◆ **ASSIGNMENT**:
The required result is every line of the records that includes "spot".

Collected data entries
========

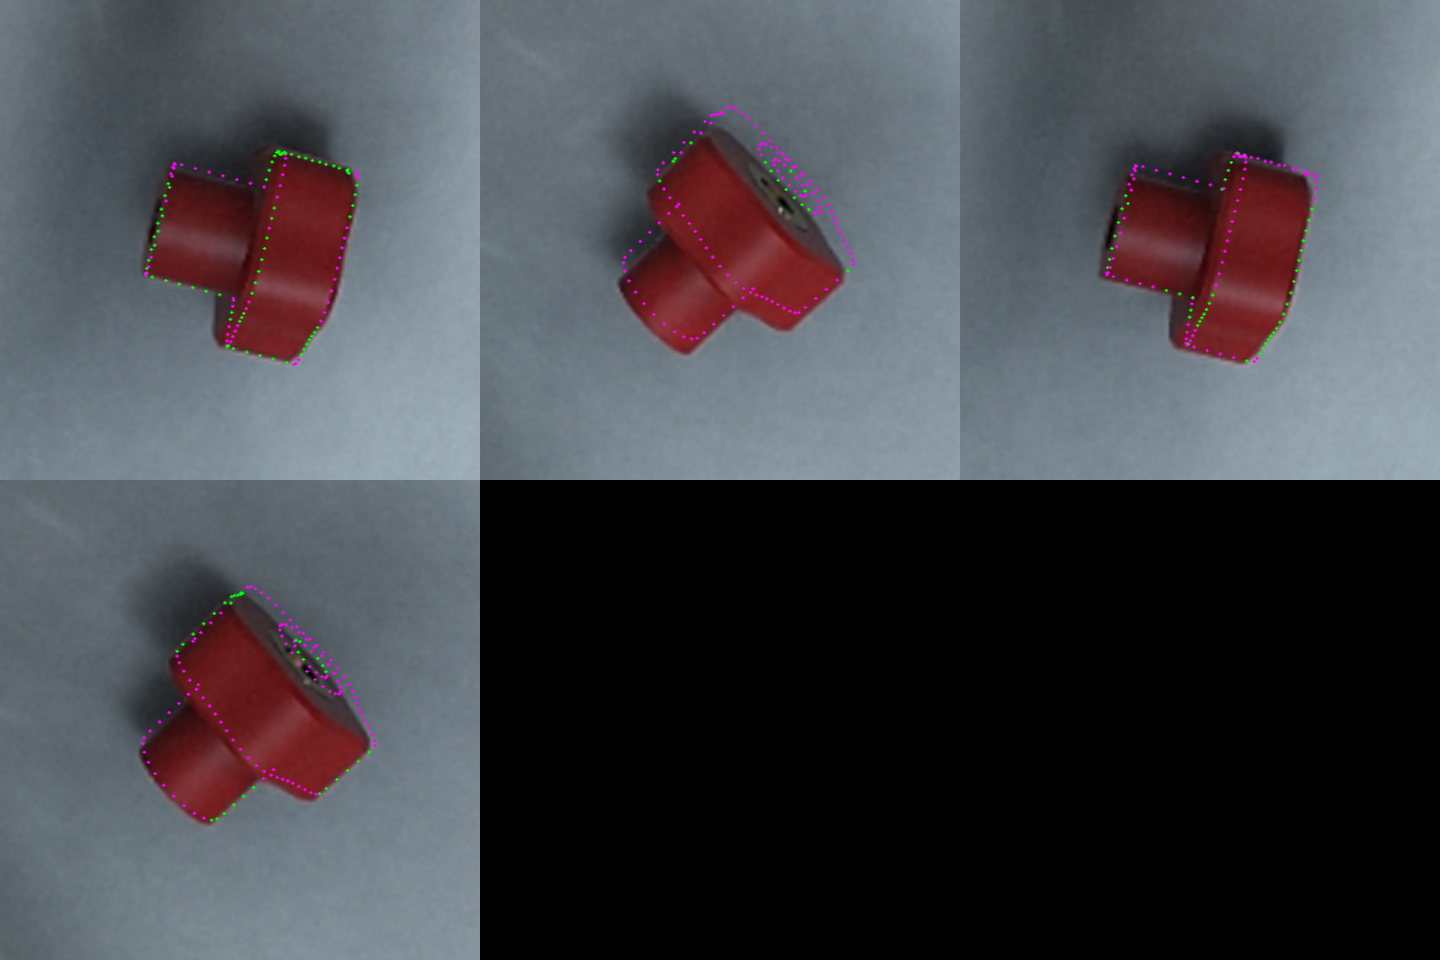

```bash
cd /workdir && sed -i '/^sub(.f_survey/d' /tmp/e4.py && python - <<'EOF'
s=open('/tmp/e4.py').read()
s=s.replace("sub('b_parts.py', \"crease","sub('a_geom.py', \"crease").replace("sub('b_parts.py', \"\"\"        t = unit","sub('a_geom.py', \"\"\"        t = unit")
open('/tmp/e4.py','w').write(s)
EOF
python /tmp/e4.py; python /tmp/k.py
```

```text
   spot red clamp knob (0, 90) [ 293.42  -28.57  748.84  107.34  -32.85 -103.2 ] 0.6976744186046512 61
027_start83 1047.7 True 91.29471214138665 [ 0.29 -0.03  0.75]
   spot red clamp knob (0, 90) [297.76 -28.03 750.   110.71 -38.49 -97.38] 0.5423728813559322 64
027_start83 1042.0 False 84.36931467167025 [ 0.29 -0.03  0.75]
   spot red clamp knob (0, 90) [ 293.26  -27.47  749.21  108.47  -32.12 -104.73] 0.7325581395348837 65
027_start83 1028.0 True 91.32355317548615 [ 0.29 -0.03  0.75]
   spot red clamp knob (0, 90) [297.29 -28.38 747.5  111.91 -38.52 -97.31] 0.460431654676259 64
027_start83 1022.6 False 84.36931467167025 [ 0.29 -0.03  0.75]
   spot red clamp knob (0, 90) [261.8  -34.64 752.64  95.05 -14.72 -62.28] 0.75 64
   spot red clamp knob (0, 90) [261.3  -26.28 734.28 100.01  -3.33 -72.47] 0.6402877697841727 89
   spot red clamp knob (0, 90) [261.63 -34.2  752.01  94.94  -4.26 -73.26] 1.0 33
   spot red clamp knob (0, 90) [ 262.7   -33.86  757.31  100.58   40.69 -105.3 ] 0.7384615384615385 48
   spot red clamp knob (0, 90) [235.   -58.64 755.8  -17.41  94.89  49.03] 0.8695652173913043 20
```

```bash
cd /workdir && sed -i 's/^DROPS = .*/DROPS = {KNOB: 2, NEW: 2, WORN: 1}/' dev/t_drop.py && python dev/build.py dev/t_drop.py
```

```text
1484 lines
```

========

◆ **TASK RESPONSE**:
   spot red clamp knob (0, 90) [ 293.42  -28.57  748.84  107.34  -32.85 -103.2 ] 0.6976744186046512 61
   spot red clamp knob (0, 90) [297.76 -28.03 750.   110.71 -38.49 -97.38] 0.5423728813559322 64
   spot red clamp knob (0, 90) [ 293.26  -27.47  749.21  108.47  -32.12 -104.73] 0.7325581395348837 65
   spot red clamp knob (0, 90) [297.29 -28.38 747.5  111.91 -38.52 -97.31] 0.460431654676259 64
   spot red clamp knob (0, 90) [261.8  -34.64 752.64  95.05 -14.72 -62.28] 0.75 64
   spot red clamp knob (0, 90) [261.3  -26.28 734.28 100.01  -3.33 -72.47] 0.6402877697841727 89
   spot red clamp knob (0, 90) [261.63 -34.2  752.01  94.94  -4.26 -73.26] 1.0 33
   spot red clamp knob (0, 90) [ 262.7   -33.86  757.31  100.58   40.69 -105.3 ] 0.7384615384615385 48
   spot red clamp knob (0, 90) [235.   -58.64 755.8  -17.41  94.89  49.03] 0.8695652173913043 20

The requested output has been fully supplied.